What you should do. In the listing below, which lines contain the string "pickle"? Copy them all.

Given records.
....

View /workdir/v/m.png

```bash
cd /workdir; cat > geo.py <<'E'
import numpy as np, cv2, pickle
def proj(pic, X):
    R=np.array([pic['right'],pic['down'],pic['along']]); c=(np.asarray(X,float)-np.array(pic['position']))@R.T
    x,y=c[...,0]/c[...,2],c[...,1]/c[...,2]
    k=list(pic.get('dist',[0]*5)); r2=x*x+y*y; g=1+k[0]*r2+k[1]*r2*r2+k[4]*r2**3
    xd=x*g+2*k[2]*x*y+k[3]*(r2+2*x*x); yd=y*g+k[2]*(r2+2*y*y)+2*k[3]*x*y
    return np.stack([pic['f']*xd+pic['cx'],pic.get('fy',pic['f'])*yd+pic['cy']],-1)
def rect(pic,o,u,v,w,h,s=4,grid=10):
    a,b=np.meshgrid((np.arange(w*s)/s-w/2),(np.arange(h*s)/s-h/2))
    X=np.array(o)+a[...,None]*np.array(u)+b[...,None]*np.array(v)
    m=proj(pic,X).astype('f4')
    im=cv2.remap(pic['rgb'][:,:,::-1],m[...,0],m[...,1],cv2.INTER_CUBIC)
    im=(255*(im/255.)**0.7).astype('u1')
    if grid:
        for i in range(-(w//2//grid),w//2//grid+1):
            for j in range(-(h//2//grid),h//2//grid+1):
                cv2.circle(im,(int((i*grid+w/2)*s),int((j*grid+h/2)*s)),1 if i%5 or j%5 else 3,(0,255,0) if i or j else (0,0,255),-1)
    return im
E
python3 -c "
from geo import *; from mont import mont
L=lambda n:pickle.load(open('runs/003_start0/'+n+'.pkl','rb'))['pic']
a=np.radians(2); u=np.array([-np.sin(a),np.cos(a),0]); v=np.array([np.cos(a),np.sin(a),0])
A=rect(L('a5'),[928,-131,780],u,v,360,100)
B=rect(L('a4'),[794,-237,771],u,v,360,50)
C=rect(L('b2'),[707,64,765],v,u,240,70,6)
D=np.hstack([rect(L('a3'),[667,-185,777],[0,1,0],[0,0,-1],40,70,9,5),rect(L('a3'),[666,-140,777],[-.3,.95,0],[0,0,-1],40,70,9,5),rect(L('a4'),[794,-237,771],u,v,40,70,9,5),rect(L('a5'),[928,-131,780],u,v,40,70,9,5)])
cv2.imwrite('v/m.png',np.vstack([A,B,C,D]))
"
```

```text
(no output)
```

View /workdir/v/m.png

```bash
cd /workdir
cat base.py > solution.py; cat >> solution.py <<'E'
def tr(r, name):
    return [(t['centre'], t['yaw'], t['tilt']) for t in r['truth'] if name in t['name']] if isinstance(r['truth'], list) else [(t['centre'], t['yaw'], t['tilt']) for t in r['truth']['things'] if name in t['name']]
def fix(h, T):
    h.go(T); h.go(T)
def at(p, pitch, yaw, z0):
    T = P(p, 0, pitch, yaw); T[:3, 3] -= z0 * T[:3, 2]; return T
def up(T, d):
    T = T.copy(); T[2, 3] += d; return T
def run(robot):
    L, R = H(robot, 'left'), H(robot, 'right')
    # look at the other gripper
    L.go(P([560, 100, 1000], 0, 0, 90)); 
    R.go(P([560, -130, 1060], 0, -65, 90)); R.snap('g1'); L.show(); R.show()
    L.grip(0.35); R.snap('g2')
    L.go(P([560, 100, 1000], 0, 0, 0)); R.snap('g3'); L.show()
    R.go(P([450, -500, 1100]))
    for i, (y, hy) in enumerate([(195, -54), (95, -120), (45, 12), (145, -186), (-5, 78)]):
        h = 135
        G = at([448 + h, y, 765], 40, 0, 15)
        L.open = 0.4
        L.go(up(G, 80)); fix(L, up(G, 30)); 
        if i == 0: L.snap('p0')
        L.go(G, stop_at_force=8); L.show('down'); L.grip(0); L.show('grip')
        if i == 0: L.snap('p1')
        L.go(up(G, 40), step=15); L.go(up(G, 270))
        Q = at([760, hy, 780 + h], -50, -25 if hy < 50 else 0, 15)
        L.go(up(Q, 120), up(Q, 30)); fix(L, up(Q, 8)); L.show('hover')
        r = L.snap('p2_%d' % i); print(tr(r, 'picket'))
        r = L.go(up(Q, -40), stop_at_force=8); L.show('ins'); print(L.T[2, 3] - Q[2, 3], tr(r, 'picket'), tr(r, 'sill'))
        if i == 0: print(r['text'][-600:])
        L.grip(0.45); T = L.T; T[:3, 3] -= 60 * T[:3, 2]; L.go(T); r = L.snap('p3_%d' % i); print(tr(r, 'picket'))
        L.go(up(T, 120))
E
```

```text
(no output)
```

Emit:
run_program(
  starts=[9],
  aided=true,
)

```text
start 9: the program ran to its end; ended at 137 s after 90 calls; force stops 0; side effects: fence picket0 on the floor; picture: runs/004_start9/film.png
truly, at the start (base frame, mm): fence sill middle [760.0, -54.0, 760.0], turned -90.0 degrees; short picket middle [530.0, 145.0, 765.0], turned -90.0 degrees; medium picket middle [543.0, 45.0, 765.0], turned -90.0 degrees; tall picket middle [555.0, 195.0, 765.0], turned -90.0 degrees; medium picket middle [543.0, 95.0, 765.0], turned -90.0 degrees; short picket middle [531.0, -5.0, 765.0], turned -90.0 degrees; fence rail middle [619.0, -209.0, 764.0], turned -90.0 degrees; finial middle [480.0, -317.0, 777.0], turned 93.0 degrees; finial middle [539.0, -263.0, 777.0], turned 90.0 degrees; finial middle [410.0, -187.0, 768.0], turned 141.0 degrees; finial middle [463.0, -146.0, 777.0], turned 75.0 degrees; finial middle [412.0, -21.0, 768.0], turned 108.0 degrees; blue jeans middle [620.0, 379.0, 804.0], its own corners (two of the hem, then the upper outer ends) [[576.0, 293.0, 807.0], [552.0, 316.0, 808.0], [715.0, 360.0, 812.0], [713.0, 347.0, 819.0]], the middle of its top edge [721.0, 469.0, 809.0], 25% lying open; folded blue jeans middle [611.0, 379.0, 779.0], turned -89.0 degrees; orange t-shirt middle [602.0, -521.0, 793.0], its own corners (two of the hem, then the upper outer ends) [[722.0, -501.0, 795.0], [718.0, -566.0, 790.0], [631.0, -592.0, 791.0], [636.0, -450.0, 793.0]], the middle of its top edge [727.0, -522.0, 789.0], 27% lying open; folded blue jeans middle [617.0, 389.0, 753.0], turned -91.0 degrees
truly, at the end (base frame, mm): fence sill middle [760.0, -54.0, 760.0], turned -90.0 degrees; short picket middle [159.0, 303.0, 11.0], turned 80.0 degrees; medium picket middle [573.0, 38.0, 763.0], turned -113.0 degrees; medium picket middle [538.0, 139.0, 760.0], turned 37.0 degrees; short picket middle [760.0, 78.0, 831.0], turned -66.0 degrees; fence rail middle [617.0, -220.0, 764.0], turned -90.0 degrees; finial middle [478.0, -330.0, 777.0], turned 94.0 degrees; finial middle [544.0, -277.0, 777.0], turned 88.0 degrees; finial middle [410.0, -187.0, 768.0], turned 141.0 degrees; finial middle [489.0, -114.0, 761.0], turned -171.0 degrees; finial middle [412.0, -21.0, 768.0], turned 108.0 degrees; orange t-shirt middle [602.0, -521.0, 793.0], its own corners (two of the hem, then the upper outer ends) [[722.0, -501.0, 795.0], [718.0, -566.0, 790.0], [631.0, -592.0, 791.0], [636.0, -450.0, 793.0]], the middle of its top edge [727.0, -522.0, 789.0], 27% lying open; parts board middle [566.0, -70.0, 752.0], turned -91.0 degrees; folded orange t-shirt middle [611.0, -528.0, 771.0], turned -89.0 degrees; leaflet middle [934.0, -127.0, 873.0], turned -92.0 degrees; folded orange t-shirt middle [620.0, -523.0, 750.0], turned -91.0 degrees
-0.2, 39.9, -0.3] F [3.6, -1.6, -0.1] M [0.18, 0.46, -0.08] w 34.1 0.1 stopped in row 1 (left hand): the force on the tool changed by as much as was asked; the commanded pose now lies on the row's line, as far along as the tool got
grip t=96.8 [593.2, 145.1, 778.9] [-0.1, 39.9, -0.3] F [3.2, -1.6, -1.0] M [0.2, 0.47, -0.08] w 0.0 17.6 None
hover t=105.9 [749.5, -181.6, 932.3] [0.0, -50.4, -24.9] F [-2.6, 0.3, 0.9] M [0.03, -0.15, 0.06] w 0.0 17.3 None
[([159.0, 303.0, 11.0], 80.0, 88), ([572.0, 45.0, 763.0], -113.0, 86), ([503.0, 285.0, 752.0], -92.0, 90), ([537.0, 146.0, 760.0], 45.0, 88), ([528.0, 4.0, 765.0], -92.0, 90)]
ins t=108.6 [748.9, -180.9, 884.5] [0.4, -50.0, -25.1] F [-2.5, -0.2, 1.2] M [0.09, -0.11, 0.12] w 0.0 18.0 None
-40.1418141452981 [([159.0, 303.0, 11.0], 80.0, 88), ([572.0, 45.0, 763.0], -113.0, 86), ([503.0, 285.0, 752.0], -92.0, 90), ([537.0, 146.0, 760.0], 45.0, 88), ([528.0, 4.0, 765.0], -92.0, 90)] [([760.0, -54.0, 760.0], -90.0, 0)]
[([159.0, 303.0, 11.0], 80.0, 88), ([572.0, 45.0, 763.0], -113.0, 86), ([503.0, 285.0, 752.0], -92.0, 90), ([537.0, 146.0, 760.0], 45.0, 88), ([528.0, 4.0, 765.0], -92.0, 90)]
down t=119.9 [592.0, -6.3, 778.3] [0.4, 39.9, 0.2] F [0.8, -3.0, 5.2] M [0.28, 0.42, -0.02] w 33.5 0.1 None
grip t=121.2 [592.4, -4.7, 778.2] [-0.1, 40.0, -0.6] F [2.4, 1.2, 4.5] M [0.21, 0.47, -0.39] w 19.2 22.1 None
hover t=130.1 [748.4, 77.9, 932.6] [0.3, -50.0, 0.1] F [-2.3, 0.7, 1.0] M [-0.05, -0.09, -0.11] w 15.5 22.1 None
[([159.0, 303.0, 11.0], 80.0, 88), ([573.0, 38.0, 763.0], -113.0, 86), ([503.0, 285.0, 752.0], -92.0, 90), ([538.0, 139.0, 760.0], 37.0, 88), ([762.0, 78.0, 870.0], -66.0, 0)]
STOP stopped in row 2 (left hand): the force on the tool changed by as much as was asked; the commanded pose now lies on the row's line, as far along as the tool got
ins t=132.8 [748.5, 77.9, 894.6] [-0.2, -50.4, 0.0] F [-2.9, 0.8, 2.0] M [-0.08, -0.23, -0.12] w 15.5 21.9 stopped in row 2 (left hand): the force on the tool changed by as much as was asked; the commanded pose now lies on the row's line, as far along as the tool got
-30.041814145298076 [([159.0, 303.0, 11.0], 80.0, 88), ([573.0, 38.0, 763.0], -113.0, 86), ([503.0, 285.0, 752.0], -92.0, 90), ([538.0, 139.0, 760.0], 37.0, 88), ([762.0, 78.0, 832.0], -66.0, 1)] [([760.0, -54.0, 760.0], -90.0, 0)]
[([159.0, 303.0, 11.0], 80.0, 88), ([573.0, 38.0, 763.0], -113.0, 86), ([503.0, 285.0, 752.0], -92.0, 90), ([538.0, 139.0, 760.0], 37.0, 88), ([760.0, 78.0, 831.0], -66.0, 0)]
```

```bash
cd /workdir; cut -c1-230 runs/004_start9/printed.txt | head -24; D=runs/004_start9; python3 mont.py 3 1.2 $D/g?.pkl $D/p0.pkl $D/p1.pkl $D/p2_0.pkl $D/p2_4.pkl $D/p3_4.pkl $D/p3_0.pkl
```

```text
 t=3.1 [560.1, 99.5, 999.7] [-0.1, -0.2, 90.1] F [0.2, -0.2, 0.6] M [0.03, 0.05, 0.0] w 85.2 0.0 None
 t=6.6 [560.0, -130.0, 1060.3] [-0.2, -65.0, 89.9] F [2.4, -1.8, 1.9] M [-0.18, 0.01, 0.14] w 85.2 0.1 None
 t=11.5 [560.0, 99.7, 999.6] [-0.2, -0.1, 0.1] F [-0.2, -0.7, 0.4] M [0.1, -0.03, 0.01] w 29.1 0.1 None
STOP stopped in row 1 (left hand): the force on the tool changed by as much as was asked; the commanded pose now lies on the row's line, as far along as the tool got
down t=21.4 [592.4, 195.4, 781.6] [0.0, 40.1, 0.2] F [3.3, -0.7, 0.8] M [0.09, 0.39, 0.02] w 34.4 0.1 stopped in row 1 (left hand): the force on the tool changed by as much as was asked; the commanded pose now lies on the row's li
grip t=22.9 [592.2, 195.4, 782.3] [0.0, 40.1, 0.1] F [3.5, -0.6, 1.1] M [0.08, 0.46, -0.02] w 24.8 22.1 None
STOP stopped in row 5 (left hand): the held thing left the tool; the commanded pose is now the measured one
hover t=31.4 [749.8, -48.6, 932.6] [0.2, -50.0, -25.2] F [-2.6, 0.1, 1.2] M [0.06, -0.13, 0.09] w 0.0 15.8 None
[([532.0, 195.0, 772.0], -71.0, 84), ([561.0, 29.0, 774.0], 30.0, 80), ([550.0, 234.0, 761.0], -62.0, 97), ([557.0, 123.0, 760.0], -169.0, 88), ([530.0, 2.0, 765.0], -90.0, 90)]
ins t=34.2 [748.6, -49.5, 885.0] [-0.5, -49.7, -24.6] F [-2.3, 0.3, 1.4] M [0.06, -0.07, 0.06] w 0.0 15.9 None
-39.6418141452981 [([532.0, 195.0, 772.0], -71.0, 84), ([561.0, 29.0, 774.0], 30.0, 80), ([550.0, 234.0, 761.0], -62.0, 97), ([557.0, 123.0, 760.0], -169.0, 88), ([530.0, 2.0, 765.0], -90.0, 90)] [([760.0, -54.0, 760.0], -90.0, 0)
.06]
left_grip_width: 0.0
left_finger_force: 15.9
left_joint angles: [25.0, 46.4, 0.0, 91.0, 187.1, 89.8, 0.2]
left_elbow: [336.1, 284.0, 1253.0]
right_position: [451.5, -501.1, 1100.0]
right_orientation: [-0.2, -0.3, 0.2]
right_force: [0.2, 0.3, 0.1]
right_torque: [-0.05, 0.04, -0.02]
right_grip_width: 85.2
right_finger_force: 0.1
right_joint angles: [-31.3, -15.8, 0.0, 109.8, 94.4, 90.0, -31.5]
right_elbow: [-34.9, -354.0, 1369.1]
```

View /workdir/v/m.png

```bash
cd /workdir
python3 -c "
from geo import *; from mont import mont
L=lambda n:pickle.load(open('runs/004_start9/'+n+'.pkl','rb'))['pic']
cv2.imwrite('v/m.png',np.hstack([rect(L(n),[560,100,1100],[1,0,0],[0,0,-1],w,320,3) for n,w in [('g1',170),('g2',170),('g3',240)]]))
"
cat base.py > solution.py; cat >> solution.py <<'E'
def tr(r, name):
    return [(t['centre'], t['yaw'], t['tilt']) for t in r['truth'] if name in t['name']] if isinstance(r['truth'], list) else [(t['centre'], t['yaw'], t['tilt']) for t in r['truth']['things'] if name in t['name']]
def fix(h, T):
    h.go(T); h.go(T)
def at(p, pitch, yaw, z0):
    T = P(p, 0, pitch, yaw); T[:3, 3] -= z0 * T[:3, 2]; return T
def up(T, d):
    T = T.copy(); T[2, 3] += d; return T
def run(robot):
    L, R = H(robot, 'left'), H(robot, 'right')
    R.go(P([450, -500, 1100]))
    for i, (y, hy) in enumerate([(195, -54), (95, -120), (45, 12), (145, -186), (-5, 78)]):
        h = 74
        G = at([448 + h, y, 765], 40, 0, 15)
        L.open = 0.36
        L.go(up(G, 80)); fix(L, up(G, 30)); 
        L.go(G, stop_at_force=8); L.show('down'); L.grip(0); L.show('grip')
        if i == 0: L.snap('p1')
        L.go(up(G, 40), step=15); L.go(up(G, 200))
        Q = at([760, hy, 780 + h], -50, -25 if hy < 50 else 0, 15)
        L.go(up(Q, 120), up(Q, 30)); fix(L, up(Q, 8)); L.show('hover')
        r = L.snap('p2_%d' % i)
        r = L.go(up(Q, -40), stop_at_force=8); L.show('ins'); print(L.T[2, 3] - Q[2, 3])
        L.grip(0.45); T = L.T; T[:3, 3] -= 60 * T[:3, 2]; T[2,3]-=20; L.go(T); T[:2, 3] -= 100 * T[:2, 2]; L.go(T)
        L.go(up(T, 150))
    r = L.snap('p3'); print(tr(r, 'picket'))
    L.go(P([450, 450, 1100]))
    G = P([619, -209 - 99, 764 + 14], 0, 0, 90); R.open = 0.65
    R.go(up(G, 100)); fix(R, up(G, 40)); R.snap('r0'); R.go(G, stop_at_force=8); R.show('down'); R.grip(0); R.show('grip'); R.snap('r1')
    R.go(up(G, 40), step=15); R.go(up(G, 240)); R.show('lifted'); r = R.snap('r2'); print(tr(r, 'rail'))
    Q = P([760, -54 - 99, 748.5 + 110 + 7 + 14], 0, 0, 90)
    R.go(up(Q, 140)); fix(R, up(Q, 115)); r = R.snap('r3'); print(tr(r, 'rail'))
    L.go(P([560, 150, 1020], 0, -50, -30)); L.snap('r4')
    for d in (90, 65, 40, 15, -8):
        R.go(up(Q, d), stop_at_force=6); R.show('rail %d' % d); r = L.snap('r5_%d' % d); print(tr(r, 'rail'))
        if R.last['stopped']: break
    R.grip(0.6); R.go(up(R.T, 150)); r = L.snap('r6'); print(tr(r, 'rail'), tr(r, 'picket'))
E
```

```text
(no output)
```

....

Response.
import numpy as np, cv2, pickle
L=lambda n:pickle.load(open('runs/003_start0/'+n+'.pkl','rb'))['pic']
L=lambda n:pickle.load(open('runs/004_start9/'+n+'.pkl','rb'))['pic']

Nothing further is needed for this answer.